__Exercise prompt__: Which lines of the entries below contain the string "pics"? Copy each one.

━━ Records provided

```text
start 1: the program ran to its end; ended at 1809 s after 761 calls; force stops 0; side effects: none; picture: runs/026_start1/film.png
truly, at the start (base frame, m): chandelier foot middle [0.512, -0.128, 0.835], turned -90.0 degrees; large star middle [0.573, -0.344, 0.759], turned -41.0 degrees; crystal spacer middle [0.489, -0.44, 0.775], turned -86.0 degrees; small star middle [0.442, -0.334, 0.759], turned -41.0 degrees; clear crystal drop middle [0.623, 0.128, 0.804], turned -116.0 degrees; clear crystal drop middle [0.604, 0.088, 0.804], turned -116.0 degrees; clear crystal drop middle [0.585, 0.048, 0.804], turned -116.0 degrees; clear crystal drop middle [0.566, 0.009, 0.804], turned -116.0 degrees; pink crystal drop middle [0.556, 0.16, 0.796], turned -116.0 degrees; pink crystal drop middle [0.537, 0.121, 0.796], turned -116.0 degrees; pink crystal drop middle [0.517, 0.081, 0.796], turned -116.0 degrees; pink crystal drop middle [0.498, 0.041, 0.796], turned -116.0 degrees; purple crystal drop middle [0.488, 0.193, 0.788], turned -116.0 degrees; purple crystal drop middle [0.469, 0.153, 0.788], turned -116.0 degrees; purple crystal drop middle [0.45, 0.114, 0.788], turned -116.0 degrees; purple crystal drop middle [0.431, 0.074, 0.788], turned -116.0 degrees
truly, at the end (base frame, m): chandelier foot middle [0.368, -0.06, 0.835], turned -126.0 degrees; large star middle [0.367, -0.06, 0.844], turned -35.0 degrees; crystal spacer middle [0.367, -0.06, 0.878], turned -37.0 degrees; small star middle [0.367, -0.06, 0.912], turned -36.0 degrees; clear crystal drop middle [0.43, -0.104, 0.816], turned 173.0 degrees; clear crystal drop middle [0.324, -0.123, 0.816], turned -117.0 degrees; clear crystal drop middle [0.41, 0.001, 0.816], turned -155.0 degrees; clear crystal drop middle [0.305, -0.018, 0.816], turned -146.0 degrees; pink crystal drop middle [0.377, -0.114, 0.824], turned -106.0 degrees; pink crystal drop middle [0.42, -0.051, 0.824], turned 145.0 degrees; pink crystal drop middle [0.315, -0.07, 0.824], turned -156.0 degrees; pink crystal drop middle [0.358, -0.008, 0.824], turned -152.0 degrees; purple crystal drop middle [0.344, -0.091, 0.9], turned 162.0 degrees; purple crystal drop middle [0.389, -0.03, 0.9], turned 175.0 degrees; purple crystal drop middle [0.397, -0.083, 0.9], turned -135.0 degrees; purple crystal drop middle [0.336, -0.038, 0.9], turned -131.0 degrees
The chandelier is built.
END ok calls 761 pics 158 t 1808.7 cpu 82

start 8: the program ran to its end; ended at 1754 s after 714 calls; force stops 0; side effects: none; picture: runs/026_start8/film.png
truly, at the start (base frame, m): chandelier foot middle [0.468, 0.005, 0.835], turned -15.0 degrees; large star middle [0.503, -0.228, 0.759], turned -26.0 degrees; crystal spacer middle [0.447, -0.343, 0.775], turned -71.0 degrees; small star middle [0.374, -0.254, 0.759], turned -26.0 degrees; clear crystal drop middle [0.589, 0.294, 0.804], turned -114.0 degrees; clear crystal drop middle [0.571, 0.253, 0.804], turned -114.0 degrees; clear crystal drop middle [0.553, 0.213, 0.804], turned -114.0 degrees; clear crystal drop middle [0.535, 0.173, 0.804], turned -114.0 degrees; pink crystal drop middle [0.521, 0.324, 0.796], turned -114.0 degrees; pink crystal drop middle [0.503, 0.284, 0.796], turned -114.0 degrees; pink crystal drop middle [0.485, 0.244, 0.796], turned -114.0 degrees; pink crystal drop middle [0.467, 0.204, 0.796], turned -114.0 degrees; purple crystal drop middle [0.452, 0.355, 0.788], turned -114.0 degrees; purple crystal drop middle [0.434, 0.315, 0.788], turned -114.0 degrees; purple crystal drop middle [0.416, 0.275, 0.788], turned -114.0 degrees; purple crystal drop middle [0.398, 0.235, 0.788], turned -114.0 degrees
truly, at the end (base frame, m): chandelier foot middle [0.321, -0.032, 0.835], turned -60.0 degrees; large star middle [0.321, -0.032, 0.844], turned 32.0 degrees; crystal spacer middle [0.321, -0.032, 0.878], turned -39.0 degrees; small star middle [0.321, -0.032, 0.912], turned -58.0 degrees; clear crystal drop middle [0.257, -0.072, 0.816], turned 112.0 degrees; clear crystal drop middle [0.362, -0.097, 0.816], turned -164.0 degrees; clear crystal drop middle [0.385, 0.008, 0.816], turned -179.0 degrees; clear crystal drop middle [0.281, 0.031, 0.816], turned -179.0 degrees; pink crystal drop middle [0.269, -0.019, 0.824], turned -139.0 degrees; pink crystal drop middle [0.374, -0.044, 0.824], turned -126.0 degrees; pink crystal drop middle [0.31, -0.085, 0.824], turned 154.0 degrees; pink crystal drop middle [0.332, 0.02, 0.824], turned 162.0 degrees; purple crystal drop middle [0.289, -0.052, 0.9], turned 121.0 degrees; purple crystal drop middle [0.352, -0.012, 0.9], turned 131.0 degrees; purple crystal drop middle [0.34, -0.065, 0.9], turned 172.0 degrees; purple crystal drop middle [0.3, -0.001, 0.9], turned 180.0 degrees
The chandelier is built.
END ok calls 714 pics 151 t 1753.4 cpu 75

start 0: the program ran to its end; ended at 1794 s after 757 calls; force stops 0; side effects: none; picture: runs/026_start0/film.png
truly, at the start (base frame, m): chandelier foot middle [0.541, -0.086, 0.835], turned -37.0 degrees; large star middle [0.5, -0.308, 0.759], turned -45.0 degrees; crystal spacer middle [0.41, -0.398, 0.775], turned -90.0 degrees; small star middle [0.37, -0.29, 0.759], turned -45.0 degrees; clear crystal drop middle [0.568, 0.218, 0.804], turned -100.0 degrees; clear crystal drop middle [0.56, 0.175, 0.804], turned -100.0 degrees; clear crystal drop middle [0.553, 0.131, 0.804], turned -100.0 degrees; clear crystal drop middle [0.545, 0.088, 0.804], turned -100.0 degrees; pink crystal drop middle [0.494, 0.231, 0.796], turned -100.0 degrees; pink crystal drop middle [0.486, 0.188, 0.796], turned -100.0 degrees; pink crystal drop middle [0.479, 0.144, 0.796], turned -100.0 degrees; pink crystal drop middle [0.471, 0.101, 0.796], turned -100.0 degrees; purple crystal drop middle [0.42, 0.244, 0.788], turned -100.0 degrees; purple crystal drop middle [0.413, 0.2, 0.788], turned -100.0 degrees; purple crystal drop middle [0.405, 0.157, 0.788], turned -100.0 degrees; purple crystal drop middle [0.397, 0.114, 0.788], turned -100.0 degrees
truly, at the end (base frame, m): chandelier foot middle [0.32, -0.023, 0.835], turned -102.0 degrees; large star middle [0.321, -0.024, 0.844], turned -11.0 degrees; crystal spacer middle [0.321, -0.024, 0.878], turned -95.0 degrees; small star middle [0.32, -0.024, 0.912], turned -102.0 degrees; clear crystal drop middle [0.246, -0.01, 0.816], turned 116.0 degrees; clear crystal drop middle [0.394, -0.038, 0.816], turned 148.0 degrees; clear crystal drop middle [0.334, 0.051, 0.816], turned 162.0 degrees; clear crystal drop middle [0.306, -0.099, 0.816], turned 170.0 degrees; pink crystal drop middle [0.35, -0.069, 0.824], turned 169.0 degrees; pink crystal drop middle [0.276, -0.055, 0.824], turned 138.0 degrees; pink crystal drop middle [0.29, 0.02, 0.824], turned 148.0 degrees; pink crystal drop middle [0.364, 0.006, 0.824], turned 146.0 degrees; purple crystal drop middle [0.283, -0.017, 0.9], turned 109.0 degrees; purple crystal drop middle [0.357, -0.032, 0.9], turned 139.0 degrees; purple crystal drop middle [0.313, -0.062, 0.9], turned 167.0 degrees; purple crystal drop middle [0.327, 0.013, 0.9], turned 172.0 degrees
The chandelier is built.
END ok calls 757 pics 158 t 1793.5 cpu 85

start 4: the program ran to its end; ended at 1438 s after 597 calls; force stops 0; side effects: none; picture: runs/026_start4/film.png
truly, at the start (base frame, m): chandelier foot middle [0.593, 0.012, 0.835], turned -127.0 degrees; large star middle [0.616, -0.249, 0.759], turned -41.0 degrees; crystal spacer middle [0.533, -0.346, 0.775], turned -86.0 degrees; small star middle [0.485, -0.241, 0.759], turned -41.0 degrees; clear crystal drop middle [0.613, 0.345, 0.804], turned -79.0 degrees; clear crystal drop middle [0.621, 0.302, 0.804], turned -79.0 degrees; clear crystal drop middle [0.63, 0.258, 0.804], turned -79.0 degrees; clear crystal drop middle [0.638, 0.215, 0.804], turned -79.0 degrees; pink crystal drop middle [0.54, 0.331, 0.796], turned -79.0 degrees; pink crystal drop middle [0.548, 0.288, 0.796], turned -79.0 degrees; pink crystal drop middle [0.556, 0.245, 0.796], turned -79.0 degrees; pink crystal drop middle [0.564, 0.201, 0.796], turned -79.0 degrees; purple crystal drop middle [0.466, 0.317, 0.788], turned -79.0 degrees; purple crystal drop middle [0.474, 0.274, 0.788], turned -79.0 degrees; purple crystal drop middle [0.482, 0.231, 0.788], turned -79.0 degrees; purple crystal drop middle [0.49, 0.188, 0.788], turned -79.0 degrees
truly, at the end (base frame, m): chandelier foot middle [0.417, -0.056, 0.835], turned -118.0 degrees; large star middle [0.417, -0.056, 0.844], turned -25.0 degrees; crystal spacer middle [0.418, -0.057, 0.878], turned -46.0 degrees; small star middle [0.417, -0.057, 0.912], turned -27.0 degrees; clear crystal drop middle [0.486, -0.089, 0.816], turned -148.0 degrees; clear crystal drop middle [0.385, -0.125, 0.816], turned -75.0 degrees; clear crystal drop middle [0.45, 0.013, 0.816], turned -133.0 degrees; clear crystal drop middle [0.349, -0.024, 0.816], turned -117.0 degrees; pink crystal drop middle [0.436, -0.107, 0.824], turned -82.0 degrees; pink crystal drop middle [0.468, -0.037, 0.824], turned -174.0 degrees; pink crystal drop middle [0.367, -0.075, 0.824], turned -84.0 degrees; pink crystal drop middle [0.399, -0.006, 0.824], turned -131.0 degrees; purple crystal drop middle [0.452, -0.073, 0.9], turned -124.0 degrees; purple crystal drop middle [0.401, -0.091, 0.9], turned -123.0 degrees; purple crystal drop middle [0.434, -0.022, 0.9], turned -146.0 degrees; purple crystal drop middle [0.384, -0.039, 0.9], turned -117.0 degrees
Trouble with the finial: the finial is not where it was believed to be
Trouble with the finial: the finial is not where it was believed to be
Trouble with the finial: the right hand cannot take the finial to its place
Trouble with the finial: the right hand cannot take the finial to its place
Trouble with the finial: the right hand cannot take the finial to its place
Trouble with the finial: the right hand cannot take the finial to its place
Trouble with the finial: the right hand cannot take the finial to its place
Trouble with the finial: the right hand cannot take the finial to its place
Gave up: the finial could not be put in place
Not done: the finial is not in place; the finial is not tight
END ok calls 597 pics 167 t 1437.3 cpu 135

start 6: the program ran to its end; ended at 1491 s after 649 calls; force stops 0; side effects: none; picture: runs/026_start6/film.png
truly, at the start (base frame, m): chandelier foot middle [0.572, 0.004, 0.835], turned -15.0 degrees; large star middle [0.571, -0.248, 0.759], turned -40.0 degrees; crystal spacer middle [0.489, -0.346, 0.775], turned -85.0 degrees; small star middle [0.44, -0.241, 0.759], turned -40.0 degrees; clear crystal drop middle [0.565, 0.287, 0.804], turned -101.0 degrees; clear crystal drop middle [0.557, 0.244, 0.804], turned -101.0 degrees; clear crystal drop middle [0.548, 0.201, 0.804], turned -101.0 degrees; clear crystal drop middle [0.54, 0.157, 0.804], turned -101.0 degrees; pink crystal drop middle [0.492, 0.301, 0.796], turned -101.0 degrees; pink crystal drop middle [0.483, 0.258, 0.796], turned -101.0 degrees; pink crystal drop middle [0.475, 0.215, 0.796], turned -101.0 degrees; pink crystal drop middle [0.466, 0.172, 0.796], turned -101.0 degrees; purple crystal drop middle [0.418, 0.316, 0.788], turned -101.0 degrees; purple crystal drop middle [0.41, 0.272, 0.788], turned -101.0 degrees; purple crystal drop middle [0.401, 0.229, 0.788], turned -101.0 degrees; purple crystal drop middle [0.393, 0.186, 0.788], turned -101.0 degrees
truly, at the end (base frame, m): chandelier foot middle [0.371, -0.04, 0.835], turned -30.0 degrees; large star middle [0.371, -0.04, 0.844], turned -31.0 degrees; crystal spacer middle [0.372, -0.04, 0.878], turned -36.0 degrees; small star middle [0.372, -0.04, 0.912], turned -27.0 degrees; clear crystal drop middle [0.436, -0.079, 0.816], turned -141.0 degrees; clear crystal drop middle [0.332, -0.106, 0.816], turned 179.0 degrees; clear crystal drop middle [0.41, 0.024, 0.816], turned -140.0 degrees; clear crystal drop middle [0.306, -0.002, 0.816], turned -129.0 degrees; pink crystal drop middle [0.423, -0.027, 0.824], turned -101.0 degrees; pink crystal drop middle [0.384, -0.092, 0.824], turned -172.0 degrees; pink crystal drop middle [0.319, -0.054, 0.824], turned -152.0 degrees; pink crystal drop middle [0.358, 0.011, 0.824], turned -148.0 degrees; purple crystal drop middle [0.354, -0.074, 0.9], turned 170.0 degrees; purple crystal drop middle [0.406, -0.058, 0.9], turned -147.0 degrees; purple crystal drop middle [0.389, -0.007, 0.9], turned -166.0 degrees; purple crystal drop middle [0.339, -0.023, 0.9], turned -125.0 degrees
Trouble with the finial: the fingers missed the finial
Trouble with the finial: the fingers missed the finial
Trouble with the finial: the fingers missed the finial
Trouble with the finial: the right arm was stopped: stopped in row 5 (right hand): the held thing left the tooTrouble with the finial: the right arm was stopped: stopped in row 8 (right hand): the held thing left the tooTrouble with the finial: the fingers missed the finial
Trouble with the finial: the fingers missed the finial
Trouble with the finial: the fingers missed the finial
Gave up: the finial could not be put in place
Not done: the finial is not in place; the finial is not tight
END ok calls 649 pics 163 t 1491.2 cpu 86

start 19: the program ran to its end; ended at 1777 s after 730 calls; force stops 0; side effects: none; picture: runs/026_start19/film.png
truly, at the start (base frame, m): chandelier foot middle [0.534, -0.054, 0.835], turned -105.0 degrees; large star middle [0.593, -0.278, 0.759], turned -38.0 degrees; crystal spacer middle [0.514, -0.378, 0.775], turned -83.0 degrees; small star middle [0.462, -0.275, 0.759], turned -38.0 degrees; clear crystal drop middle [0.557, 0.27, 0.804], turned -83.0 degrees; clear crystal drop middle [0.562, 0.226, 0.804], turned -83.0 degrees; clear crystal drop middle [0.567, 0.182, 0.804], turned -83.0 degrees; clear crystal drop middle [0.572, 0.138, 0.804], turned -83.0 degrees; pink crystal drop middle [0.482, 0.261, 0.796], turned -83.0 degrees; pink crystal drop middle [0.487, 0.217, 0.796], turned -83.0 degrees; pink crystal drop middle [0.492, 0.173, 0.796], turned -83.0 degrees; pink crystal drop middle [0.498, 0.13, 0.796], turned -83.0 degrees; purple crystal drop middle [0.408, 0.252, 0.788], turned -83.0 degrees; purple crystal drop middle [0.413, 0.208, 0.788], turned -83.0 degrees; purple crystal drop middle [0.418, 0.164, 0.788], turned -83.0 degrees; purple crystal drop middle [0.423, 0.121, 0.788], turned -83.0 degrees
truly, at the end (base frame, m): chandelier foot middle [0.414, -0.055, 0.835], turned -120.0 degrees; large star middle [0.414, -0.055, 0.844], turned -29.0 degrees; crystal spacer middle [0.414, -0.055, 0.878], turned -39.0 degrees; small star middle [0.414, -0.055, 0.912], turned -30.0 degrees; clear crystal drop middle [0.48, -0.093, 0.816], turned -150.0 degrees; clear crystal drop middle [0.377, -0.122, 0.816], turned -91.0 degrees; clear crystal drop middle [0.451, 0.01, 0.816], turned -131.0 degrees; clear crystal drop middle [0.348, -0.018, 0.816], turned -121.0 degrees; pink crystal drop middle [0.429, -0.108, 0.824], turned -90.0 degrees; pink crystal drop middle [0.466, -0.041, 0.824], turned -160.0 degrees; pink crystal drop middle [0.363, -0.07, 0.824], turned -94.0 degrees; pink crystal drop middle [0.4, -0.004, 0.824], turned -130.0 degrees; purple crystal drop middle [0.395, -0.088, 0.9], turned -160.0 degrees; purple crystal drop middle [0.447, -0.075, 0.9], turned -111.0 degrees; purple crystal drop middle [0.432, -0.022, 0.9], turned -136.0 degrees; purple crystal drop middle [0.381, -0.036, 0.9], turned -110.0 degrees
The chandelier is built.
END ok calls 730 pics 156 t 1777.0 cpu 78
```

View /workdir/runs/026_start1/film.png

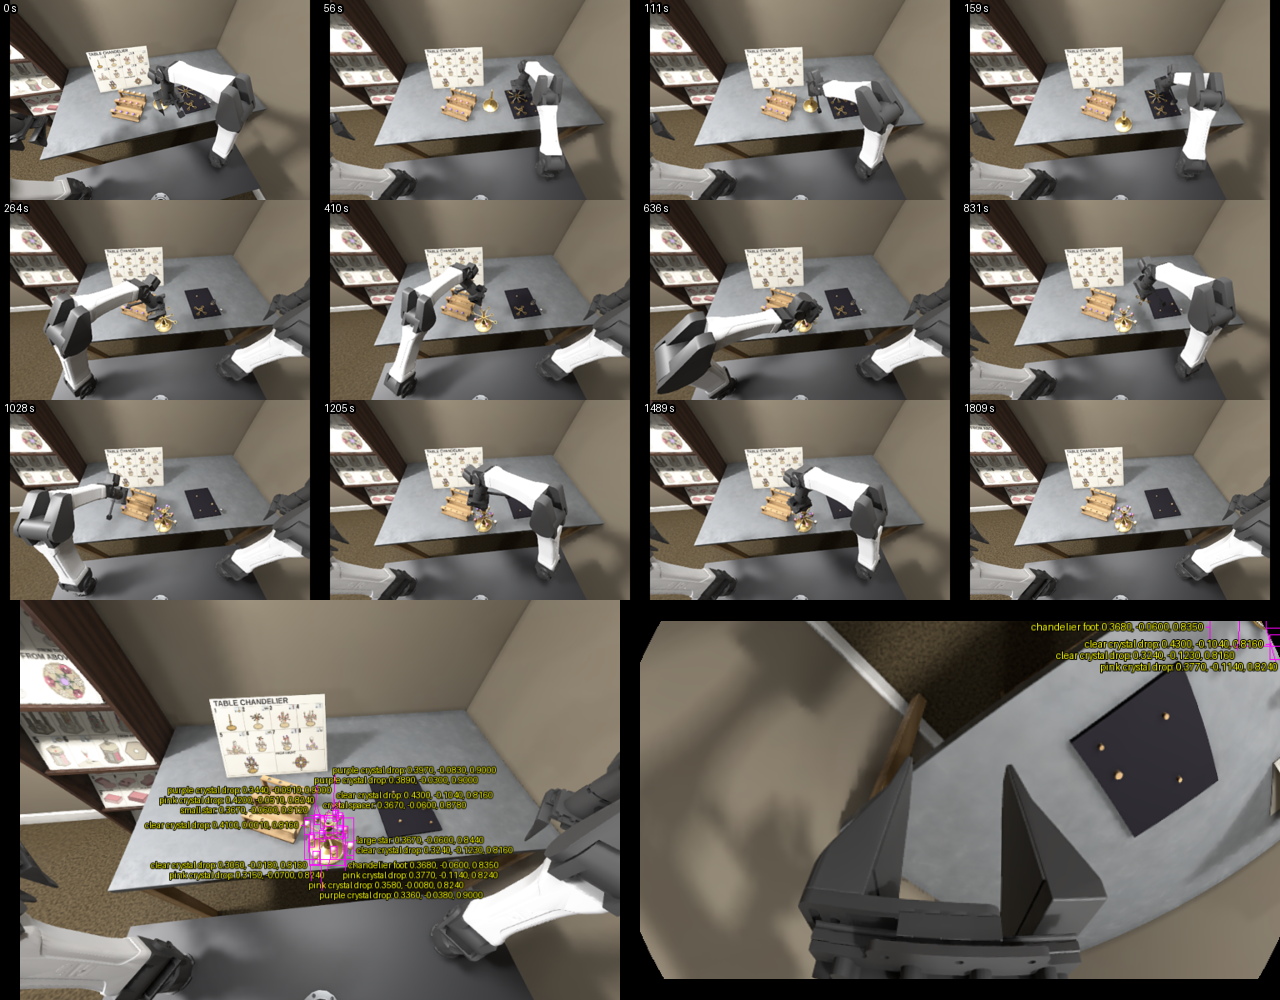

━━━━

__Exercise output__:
END ok calls 761 pics 158 t 1808.7 cpu 82
END ok calls 714 pics 151 t 1753.4 cpu 75
END ok calls 757 pics 158 t 1793.5 cpu 85
END ok calls 597 pics 167 t 1437.3 cpu 135
END ok calls 649 pics 163 t 1491.2 cpu 86
END ok calls 730 pics 156 t 1777.0 cpu 78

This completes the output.